Yesterday's McClatchy post also points out:
The silicon-tin connection wasn't the only lead left open in one of the biggest investigations in FBI history, an inquiry that took the bureau to the cutting edge of laboratory science. In April, McClatchy reported that after locking in on Ivins in 2007, the bureau stopped searching for a match to a unique genetic bacterial strain scientists had found in the anthrax that was mailed to the Post and to NBC News anchor Tom Brokaw, although a senior bureau official had characterized it as the hottest clue to date.
Ivins' Bosses Say Under Oath that He Couldn't Have Done It
And as AP notes, two of Bruce Ivins' bosses have - under oath - said that Ivins couldn't have done it:
The widow of a Florida tabloid photo editor who died in the 2001 anthrax mailings is casting fresh doubt on the FBI's conclusion that a lone federal scientist staged the attacks, according to new documents filed in her lawsuit against the government.
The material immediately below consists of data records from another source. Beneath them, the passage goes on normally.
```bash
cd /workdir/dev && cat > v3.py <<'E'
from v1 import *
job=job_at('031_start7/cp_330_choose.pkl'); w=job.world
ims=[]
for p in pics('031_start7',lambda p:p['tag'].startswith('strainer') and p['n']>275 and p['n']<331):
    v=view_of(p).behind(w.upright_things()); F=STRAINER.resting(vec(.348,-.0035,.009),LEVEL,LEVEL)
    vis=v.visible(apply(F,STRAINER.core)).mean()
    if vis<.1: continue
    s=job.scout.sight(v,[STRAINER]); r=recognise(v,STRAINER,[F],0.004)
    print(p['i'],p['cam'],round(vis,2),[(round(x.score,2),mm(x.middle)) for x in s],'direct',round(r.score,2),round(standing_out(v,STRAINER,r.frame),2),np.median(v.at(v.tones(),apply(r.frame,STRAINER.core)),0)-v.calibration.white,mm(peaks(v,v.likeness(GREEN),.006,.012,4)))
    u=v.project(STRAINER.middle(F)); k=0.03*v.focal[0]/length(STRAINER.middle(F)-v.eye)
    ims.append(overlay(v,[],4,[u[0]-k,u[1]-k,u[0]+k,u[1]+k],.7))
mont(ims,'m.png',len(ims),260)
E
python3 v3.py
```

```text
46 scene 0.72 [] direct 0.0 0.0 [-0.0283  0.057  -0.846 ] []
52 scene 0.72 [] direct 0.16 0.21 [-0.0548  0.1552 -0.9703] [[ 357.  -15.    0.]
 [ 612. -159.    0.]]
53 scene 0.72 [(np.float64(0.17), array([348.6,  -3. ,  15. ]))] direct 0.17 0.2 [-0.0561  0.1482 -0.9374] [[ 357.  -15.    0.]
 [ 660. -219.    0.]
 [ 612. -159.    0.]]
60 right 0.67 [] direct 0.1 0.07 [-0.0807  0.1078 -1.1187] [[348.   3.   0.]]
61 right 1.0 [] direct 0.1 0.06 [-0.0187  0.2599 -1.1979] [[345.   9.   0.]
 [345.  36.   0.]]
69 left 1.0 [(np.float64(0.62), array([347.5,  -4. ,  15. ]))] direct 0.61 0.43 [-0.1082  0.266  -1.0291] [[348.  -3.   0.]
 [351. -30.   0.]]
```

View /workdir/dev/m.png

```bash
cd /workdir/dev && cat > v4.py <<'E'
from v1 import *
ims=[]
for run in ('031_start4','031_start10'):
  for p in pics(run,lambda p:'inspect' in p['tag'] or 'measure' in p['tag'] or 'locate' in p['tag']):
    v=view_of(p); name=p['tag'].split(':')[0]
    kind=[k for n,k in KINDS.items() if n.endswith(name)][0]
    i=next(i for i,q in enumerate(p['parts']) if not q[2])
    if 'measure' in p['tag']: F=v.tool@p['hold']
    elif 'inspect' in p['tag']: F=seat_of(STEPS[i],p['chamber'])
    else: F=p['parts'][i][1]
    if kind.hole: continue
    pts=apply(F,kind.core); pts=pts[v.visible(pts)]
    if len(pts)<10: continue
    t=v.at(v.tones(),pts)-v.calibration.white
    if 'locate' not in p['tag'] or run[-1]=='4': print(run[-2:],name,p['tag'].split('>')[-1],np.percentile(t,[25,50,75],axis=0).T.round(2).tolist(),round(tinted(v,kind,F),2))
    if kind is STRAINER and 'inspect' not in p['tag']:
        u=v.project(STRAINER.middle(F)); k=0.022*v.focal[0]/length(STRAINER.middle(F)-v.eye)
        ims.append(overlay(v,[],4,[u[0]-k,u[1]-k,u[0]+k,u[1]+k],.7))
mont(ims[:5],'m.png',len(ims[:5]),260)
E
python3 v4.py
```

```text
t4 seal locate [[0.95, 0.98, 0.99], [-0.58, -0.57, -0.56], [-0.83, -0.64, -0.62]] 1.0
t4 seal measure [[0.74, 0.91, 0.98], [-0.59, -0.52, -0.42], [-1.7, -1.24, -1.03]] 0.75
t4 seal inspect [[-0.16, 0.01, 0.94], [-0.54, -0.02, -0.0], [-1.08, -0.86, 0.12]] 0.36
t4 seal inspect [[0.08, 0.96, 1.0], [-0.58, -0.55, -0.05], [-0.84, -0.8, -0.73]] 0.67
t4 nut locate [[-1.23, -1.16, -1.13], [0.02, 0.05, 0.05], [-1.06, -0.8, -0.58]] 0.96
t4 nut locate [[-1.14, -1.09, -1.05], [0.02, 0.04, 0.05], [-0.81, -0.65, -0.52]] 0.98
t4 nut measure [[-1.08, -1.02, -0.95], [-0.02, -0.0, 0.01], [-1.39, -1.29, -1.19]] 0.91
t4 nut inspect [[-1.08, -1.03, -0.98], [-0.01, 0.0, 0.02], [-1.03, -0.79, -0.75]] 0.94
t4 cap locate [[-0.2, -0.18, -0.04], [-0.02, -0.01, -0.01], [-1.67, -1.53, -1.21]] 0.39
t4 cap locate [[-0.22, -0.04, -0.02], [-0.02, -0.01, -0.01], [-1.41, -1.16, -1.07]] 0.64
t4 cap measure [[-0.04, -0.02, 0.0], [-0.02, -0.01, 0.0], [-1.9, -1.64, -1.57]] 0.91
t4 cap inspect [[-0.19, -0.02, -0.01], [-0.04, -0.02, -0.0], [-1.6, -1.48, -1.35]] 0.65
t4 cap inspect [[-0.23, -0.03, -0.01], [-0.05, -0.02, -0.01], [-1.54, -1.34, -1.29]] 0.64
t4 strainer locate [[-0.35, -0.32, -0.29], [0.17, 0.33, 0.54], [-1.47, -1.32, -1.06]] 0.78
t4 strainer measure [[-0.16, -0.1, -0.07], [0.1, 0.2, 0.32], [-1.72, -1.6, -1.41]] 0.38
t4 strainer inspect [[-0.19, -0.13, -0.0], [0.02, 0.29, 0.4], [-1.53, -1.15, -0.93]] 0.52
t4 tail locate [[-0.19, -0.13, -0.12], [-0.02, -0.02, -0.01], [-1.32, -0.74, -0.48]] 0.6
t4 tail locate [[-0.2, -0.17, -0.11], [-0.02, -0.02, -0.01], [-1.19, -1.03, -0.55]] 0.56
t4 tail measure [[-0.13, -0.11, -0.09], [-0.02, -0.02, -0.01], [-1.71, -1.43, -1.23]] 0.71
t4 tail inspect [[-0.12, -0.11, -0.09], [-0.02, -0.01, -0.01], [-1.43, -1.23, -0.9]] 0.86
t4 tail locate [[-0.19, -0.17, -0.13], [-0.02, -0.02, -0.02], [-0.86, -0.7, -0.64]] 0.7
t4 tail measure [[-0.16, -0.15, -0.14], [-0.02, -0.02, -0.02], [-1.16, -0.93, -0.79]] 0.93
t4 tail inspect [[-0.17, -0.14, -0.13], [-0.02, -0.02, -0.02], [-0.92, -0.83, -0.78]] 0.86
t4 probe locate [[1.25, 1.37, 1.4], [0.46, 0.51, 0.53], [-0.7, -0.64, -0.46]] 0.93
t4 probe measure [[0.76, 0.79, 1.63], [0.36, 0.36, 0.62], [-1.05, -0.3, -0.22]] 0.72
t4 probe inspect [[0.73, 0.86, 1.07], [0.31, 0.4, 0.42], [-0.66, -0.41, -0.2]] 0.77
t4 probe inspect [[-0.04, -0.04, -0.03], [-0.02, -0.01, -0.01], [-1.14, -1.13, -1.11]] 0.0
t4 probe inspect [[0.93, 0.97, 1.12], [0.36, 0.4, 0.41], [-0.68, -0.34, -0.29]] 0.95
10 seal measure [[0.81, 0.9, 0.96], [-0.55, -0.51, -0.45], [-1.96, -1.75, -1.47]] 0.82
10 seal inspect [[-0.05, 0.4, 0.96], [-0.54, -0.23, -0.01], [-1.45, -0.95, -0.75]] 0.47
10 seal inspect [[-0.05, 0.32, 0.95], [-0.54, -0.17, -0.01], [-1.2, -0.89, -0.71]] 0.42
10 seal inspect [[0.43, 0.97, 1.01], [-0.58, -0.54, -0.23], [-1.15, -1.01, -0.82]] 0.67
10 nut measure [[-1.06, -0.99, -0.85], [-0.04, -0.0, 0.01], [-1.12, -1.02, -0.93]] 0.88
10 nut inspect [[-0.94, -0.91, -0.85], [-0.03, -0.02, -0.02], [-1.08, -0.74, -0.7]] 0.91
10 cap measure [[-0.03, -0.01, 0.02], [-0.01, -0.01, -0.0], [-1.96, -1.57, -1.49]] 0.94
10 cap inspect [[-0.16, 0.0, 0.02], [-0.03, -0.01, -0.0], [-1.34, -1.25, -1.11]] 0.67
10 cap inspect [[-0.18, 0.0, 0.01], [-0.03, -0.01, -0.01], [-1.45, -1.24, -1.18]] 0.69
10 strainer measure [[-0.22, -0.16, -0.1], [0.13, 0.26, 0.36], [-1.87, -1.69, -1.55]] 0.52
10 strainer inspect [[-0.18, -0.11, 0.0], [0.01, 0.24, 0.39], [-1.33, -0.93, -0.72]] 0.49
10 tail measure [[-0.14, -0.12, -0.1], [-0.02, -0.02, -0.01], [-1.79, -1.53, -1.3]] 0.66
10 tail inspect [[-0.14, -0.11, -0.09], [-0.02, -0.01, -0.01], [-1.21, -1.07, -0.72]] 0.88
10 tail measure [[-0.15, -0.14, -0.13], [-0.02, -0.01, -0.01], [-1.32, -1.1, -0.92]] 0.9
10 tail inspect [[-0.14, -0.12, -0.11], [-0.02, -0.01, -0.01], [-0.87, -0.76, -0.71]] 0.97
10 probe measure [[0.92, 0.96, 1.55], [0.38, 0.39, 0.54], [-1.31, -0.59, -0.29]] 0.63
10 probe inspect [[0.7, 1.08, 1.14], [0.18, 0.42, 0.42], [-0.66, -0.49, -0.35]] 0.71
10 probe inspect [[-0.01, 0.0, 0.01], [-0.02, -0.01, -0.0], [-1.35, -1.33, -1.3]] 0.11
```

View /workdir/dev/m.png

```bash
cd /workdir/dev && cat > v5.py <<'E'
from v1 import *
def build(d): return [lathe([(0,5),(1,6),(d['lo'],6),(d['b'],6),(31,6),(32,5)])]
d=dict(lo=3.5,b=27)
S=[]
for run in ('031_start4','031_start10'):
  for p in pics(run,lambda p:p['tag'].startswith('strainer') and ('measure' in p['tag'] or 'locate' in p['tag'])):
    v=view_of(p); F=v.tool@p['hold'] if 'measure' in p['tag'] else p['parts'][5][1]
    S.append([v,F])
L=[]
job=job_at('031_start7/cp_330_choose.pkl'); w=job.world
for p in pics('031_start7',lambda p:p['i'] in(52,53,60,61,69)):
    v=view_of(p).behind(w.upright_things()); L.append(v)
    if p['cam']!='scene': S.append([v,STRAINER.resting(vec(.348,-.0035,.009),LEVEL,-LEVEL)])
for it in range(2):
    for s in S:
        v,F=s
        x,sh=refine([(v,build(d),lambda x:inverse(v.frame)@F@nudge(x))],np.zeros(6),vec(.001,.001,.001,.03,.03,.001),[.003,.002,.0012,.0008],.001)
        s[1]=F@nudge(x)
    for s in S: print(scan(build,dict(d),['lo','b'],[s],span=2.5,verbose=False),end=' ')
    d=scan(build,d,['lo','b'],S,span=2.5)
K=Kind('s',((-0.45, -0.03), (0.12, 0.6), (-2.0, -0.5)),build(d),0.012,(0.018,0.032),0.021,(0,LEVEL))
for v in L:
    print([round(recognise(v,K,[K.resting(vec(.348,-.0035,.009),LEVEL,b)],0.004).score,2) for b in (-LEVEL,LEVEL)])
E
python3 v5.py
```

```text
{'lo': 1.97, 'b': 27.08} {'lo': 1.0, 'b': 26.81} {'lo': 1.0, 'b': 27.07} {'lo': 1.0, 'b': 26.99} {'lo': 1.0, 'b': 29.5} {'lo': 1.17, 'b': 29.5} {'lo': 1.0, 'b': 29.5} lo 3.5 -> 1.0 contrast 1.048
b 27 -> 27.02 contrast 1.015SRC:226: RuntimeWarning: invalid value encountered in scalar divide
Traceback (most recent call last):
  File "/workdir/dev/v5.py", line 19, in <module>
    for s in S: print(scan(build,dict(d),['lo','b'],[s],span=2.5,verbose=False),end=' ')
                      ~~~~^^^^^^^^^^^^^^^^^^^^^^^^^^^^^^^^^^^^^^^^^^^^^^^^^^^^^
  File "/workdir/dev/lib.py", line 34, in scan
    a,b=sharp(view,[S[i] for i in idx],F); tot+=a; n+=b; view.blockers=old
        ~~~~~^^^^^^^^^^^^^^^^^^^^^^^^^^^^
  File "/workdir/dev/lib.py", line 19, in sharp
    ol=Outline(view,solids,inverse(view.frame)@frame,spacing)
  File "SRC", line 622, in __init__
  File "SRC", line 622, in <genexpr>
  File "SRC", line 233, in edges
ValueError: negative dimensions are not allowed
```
Sworn statements made by two of the scientist's superiors who said they don't believe Bruce Ivins was solely to blame for the attacks ...
The statements raising questions about the FBI's conclusions were made in depositions earlier this year by W. Russell Byrne and Gerard Andrews, who oversaw Ivins' work at the U.S. Army Medical Research Institute of Infectious Diseases at Fort Detrick, Md. Byrne was chief of bacteriology at the biodefense lab from 1998 to early 2000 and Andrews held the post from 2000 to 2003.
According to court documents, Byrne told Stevens' attorneys that Ivins "did not have the lab skills to make the fine powdered anthrax used in the letters" and that it would have been difficult for Ivins to do the work at night undetected. Byrne said others would have noticed the unusual use of equipment and supplies because of the hazardous microbes involved in their work.
"They pay attention to things because your lack of observation could cost you your life," Byrne said, according to the documents.
In a telephone interview Thursday, Byrne said he knew Ivins for 15 years and remains unconvinced he was capable of such crimes.
"It just wasn't the Bruce Ivins that I knew," said Byrne, who retired in 2003 and still lives in Frederick.
Andrews, the other superior, told lawyers it would have taken Ivins six months to a year to refine the anthrax spores used in the deadly mailings, instead of the roughly 20 hours the FBI found he spent at night in the lab. [One of the handful of people who actually can produce the kind of high-tech weaponized anthrax used in the attacks previously said, "Even with a good lab and staff to help run it, it might take me a year to come up with a product as good."]
Andrews also said Ivins did not have the expertise to do the work and some of the necessary equipment wasn't available at Fort Detrick at the time.
Andrews added that in the 16 years he knew Ivins, there was no indication "that he understood the weaponization technology of anthrax spores, nor did any of his colleagues ever talk to me about his interest or understanding" of the processes required.
"Dr. Andrews stated in his opinion, it would take more than one person to achieve this attack because of the unusual physical characteristics of the powders," the court document said.
He's Guilty Because He Was Odd
So what evidence does the FBI have against Ivins?
As Anthrax expert Dr. Nass notes, all of the FBI's "circumstantial" evidence falls apart the minute it is looked at closely.
At the end of the day, the FBI literally hinges its case on the fact that Ivins was "odd". Based on that criteria, the FBI could convict anyone it chose based on mere character assassination.